Accentia Biopharmaceuticals, Inc.

Summary of Terms for Private Placement

Capitalized terms not defined herein shall have the meanings given to them in the Subscription Agreement to which this Exhibit A is attached.

 

Issuer:   

Accentia Biopharmaceuticals, Inc.

(the “Company” or “Accentia”)

Participants:    Accredited Investors
Placement:    Up to $5 million (subject to increase)
Timing:    Closing on or before January 31, 2012, subject to extension
Financing Structure:    Private Placement of units, with each unit consisting of one share of Accentia’s common stock with a per-share price equal to a 15% discount from the VWAP of Accentia’s common stock for the ten calendar days prior to Closing, plus a warrant to purchase one-half (1/2) of a share of Accentia’s common stock (50% warrant coverage) with the warrant exercise price equal to the VWAP for the ten calendar days prior to Closing. Warrants shall have a five (5) year term.
Use of Proceeds:    To fund operations and biotech development activities of Accentia and its subsidiaries
Expenses:    Accentia shall reimburse each Subscriber for agreed legal and due-diligence related expenses incurred in connection with this investment at Closing.

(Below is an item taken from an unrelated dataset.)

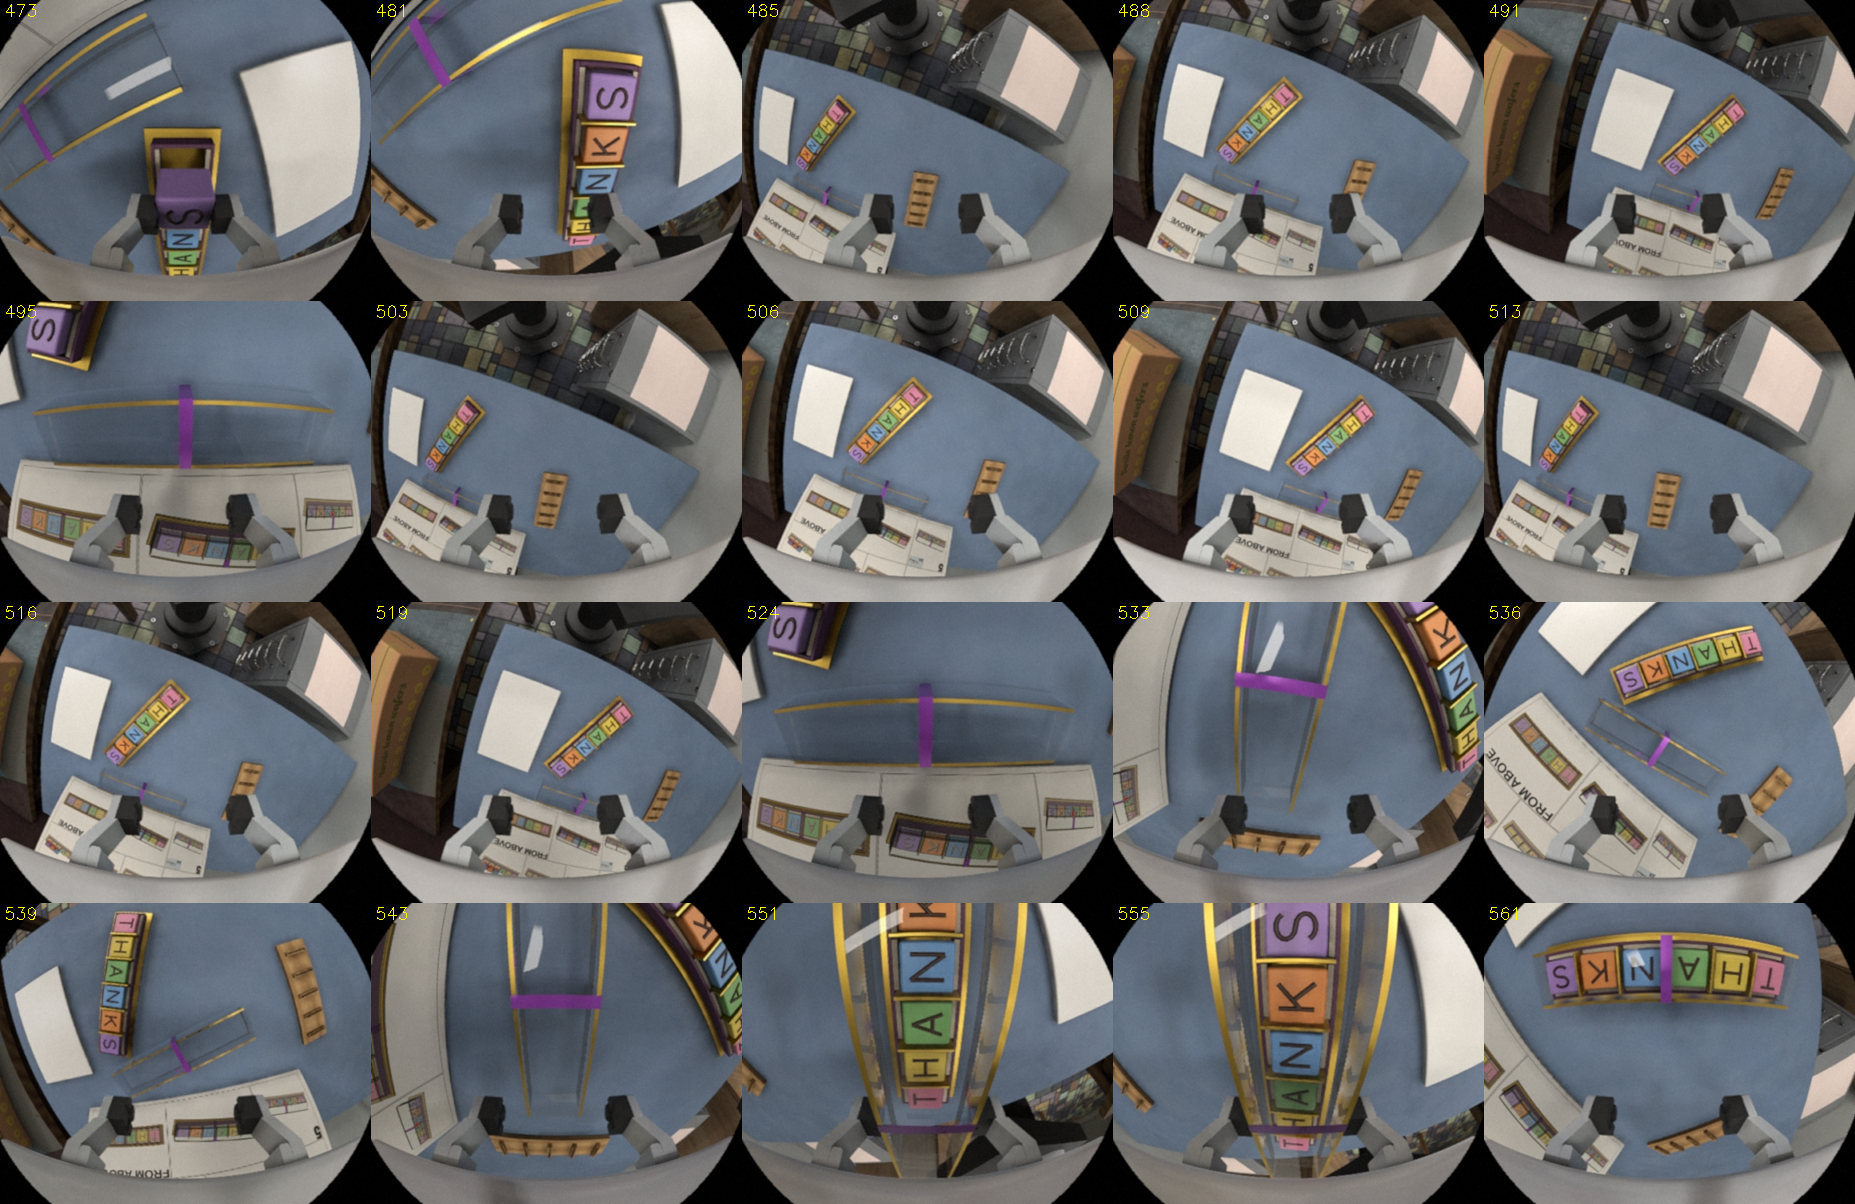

If a Subscriber is represented by a registered broker-dealer, a placement agent fee shall be negotiated and paid by the Company upon Closing.
Reporting:    Each Subscriber has full access to Accentia’s public filings including audited financial statements.
Registration:    The Company agrees to exercise its best efforts to file within thirty (30) calendar days following Closing a registration statement covering the shares to be issued under Paragraph 2(i) of the Subscription Agreement to which this Exhibit A is attached and the shares underlying the Warrants to be issued under Paragraph 2 (ii) of the Subscription Agreement to which this Exhibit A is attached.